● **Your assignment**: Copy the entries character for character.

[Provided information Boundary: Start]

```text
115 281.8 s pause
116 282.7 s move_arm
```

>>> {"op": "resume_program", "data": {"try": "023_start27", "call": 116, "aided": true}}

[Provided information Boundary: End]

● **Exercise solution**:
```text
115 281.8 s pause
116 282.7 s move_arm
```

>>> {"op": "resume_program", "data": {"try": "023_start27", "call": 116, "aided": true}}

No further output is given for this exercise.